Cypriot banks have become more prudent about approving loans to foreigners looking to buy property in Cyprus. Apart from increasing collateral requirements, banks have also changed the terms of payment. Property investments in coastal areas are being viewed as more risky because the sharpest corrections have occurred there. All these factors make home loans harder to come by.

In Paphos and Sotira, both of which have been particularly popular with foreigners, prices have fallen as much as 20% to 30% over the past two and a half years. In Protaras and the areas west of Larnaca such as Pervolia, Kiti and Tersefanou, prices have not fallen as much. The reason is these places are popular with local buyers. Nicosia, which has seen an increase in sales, has fared better than other towns and cities.
The economy is expected to do slightly better in 2011. Analysts hope that the discovery of oil in the seabed areas will give the Cypriot economy a boost. Though Cypriot banks are fairly stable, there is some concern about the increase in non-performing loans and the exposure to Greek banks. The country’s high fiscal deficit also needs to be reined in.

Real estate recovery depends significantly on an increase in foreign investment, which in turn hinges on economic stability and growth in Cyprus and overseas as well as amendments to fiscal, property and tax laws in Cyprus.
Cyprus is still a wonderful place to live.
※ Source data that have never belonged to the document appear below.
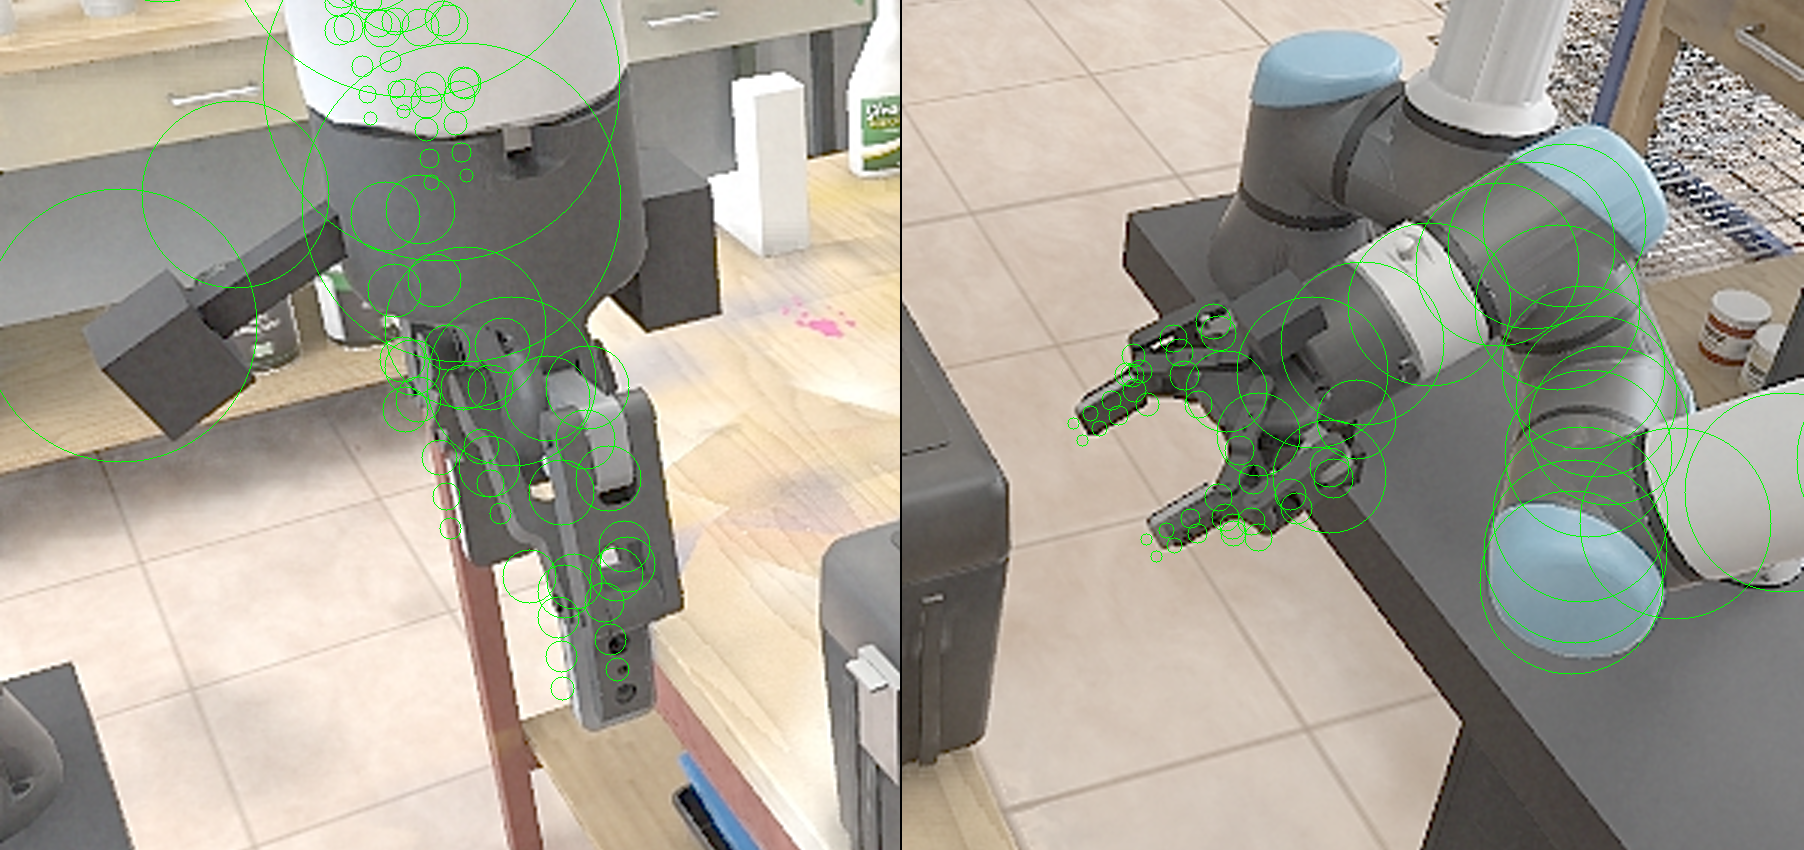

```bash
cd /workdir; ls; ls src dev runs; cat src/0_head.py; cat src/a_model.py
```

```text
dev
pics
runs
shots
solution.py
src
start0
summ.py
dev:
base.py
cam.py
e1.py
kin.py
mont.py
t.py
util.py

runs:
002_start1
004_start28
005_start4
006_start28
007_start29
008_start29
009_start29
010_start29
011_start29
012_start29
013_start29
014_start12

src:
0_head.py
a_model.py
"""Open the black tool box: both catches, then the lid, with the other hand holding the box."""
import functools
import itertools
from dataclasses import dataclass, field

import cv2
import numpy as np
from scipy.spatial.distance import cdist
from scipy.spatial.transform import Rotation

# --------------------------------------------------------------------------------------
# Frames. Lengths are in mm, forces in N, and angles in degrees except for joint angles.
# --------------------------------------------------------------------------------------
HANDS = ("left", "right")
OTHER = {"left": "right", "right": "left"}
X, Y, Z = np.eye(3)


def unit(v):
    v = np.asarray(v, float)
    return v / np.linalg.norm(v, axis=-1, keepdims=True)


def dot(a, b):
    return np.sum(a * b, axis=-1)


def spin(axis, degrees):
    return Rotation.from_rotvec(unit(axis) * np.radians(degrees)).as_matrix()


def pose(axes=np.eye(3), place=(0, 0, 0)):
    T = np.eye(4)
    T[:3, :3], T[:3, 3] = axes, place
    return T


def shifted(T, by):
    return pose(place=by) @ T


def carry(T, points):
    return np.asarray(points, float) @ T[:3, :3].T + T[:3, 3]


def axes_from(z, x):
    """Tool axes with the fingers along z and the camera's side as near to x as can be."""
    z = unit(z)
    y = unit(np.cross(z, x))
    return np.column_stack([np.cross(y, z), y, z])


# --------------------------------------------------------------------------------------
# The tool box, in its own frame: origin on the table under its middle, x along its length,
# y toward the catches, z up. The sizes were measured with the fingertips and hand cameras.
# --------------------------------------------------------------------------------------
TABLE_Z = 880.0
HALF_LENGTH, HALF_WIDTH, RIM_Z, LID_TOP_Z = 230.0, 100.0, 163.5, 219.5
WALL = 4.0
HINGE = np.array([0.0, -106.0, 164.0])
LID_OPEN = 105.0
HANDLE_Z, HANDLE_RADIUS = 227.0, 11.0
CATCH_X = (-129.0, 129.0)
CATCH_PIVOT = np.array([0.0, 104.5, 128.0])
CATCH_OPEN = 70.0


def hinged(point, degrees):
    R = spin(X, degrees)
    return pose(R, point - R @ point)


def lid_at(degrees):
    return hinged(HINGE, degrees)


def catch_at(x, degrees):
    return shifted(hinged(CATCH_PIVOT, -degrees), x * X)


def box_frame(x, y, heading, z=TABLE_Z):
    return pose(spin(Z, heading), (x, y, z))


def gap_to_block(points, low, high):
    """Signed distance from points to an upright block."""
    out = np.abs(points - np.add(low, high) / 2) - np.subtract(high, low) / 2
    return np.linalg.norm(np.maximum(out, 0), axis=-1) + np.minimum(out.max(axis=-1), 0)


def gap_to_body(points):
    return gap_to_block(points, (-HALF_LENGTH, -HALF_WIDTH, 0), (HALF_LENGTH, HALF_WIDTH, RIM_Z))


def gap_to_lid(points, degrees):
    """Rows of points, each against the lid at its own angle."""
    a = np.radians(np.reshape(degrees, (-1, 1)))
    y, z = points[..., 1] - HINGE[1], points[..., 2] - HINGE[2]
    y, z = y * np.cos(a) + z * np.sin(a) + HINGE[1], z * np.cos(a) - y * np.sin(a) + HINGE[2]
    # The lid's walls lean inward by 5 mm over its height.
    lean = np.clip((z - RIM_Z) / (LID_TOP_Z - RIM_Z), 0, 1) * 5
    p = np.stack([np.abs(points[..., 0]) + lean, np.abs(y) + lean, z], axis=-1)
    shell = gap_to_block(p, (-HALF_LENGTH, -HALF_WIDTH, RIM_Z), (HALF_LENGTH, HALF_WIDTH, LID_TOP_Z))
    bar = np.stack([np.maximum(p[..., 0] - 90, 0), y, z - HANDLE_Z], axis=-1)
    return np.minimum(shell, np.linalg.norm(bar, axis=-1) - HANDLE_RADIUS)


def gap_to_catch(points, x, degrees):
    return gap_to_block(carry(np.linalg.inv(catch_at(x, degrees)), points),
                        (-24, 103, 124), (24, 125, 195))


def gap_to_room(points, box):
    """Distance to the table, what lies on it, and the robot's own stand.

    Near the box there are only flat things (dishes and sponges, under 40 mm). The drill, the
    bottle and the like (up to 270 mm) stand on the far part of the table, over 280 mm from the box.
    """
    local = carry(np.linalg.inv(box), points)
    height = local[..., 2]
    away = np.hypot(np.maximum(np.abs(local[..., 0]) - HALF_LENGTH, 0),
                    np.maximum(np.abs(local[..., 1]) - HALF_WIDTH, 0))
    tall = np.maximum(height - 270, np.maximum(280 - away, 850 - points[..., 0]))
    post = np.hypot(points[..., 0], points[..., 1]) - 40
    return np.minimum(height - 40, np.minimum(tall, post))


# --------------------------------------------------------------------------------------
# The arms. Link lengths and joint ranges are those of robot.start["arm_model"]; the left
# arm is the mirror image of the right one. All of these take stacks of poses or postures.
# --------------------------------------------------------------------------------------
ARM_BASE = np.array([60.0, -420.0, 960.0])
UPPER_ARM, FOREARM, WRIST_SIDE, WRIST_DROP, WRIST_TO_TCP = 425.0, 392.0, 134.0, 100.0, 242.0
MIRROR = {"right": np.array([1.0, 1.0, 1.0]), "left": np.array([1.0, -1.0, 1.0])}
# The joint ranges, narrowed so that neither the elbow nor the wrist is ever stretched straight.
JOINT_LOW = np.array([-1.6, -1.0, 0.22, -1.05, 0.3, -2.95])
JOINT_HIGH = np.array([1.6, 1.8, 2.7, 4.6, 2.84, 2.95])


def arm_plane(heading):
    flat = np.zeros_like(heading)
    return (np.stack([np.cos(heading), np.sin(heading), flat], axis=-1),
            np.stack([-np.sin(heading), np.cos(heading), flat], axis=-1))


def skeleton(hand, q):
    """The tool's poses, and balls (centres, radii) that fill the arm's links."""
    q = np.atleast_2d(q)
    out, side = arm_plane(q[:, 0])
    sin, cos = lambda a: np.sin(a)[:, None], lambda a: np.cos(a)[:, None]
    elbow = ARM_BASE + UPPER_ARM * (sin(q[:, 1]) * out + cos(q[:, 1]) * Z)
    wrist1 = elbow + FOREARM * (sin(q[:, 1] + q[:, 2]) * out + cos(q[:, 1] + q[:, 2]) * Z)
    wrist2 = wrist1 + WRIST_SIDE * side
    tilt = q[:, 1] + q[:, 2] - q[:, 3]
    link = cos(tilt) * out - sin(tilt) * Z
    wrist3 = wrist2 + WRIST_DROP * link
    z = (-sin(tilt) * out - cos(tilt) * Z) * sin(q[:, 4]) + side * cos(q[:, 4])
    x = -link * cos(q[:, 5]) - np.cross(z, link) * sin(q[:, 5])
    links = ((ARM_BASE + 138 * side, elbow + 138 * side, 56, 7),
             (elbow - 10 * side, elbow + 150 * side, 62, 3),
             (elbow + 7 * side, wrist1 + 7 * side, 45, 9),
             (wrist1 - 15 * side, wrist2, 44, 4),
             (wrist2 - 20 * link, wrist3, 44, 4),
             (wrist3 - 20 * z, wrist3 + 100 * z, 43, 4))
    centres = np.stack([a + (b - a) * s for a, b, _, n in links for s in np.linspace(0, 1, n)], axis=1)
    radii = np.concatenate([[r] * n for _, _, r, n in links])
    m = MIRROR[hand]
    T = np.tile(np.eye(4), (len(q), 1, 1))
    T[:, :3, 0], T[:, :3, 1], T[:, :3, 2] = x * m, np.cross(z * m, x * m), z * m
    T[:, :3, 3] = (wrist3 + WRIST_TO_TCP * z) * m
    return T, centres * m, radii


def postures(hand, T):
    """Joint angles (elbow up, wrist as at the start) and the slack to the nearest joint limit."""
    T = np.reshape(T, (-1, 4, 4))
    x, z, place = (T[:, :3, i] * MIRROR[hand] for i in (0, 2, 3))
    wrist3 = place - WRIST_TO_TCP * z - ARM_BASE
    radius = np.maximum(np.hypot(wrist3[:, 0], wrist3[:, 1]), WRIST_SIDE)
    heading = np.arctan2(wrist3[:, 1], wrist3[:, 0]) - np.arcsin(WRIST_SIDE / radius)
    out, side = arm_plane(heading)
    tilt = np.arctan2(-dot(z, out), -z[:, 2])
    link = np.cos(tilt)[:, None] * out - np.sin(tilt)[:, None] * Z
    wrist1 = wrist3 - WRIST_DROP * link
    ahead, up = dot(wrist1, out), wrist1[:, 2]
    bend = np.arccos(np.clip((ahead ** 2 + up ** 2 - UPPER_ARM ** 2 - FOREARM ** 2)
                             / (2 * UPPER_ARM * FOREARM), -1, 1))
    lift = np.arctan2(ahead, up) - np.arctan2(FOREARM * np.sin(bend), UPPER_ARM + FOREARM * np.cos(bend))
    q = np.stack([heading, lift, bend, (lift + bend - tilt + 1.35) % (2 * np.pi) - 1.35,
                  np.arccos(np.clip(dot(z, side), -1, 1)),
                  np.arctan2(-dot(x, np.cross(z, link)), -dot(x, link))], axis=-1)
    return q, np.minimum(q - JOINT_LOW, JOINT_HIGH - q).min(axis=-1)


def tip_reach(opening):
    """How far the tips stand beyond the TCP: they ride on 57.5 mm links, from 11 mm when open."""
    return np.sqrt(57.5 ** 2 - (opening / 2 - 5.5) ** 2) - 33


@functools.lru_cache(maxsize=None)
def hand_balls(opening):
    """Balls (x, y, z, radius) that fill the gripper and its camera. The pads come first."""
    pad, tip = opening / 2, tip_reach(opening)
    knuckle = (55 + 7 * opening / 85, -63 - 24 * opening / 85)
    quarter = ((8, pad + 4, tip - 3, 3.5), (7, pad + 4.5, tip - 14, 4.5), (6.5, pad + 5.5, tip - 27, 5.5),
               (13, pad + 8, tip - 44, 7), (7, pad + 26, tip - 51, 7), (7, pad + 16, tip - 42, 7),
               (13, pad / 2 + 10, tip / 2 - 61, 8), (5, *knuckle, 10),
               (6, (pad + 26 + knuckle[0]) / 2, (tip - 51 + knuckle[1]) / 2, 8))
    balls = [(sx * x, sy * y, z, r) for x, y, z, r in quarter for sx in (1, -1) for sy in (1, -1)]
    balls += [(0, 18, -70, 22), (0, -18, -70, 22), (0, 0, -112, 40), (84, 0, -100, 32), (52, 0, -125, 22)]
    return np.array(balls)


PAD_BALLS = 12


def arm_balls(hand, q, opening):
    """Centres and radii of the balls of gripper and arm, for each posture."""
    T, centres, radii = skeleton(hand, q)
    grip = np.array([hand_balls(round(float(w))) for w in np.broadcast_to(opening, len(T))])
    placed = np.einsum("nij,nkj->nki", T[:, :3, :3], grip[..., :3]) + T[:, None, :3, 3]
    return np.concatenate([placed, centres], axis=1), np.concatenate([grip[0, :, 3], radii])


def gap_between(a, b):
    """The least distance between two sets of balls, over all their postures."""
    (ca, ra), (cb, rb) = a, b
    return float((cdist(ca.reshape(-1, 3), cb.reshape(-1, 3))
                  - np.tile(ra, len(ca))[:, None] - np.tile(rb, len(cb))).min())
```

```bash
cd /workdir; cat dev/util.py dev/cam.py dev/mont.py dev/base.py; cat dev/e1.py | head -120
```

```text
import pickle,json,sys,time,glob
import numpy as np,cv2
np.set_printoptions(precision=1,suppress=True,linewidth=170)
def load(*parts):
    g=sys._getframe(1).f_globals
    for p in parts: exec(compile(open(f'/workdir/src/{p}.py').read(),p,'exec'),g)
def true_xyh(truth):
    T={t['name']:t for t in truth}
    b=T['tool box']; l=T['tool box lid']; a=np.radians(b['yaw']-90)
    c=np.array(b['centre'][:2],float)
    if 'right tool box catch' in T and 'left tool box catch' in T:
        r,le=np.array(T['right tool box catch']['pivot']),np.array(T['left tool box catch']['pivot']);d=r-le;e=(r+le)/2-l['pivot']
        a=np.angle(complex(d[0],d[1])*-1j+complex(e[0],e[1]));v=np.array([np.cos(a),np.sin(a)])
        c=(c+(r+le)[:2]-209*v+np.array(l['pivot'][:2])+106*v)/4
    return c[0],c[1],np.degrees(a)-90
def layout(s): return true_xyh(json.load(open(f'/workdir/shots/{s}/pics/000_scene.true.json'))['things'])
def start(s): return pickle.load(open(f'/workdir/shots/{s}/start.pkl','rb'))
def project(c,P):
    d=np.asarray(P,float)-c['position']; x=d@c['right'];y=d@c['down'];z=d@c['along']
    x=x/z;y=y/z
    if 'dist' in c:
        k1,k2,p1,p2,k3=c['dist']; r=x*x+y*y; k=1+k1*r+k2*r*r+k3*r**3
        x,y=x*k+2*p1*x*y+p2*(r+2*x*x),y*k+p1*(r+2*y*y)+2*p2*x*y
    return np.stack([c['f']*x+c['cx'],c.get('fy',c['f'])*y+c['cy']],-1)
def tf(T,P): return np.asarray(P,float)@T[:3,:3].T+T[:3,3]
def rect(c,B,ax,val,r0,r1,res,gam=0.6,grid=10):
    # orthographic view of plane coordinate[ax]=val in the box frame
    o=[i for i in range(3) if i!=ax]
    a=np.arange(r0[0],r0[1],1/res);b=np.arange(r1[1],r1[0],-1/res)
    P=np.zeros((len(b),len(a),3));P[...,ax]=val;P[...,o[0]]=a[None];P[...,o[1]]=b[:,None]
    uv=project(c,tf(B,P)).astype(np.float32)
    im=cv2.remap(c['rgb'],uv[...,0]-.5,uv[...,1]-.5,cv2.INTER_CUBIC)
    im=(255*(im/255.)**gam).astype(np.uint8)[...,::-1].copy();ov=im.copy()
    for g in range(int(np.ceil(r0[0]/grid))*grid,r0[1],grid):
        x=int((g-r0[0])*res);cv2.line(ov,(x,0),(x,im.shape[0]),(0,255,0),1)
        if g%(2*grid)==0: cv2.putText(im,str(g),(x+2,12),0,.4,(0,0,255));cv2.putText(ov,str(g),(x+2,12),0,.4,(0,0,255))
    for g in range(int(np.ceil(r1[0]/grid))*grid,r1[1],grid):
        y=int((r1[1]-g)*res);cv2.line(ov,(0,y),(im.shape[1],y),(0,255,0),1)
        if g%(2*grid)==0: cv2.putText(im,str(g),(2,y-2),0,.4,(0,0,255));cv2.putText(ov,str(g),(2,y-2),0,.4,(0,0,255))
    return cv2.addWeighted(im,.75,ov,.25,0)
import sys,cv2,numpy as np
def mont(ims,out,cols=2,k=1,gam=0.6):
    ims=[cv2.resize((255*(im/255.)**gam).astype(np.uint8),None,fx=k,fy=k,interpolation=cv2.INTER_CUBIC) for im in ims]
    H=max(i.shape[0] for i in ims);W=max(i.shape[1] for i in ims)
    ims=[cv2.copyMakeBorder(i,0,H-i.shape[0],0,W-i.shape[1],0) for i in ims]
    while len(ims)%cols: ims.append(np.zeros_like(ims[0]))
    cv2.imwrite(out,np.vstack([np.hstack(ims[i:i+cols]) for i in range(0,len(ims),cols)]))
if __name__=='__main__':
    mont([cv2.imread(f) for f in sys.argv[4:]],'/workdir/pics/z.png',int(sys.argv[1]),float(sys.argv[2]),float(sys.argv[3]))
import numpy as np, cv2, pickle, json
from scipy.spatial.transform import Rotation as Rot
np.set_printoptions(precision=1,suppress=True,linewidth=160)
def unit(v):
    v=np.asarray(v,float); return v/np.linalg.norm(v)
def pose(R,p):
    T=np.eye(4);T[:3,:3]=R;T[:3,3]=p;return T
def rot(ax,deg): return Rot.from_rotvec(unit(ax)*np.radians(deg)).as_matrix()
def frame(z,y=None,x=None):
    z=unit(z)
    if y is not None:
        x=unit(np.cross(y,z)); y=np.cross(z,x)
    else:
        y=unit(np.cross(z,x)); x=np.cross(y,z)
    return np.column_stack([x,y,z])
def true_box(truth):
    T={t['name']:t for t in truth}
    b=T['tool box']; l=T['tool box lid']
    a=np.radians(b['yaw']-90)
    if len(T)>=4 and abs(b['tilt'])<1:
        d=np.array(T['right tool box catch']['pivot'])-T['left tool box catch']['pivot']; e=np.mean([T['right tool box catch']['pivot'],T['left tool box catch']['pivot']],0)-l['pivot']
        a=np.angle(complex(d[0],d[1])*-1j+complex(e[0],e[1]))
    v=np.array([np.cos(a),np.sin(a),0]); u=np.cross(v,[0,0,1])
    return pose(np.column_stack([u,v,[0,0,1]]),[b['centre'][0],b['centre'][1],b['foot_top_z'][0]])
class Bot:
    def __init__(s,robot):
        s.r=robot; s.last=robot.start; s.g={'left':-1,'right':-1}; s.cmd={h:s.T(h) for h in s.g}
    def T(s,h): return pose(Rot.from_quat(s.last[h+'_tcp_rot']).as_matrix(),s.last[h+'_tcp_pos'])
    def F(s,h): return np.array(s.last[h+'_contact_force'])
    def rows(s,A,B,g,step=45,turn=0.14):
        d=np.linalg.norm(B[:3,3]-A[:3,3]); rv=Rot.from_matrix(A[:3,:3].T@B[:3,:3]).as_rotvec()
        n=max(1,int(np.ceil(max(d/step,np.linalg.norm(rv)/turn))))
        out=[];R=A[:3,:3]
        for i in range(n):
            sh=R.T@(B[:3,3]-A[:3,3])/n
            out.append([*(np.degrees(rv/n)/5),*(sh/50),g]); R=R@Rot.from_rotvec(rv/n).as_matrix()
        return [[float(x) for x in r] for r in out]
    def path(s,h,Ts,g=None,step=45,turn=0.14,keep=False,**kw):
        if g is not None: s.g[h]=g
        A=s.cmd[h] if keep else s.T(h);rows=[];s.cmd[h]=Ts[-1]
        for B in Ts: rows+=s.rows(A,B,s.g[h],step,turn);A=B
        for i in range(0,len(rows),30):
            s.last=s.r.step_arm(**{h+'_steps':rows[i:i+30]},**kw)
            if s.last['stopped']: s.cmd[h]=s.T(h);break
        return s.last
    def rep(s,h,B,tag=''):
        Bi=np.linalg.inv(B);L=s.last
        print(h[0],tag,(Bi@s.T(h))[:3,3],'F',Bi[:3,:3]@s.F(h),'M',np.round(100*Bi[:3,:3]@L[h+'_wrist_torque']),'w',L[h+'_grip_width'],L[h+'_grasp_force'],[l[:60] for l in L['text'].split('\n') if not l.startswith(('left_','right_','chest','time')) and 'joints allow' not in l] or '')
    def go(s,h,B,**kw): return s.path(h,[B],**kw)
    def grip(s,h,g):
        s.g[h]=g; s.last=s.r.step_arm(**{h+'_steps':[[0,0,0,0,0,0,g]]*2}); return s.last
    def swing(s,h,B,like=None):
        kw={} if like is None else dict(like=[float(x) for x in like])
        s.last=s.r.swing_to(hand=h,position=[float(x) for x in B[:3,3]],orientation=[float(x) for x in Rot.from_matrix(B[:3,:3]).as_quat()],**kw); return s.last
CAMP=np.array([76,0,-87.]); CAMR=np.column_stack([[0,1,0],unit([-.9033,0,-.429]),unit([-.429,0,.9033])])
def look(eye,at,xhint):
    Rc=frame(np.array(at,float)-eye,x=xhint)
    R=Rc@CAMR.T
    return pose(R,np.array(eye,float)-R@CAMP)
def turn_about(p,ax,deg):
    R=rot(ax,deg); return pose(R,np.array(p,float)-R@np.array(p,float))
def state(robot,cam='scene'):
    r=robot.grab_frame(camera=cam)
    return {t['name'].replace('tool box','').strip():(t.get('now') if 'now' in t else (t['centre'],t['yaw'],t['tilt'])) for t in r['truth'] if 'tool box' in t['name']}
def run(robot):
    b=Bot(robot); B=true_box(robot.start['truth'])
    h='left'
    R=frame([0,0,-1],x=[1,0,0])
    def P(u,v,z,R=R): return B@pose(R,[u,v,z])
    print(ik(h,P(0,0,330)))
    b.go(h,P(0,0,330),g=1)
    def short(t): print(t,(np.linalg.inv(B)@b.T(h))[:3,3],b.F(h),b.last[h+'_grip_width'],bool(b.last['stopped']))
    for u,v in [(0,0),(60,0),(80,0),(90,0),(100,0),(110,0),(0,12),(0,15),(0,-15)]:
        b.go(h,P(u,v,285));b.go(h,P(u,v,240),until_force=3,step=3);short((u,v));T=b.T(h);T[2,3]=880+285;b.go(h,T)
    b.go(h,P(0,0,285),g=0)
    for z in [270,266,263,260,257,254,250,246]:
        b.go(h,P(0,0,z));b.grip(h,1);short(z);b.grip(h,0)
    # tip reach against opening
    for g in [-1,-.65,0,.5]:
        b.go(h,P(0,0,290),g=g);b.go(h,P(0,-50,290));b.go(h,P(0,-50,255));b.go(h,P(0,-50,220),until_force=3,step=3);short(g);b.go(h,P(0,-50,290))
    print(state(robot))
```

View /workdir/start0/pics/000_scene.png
It might be a good idea for those who want a home in Cyprus to watch the market closely and wait for prices to correct further before buying. However, risks remain and potential investors are advised to proceed with caution and with reliable legal advice.

Points to consider about property transactions:
• It’s recommended that prior to buying property, a potential buyer clarifies that the land is free of encumbrances and a clear title deed can be issued to him.
• One should always deal with a registered agent because he is bound by a national code of conduct. Non-registered agents do not have the legal authority to broker property deals.
• It’s prudent to consult a reputed, independent lawyer for guidance because real estate transactions in Cyprus are not yet standardised.
• Fees and taxes, which include stamp duty, transfer fees, VAT, application fee for permission from the Council of Ministers, legal fees, surveyor’s fees as well as mortgage fees and foreign exchange conversion costs if applicable, amount to approximately 6 to 7 percent of the sale price.
• Permission to purchase property in Cyprus must be obtained from the Council of Ministers.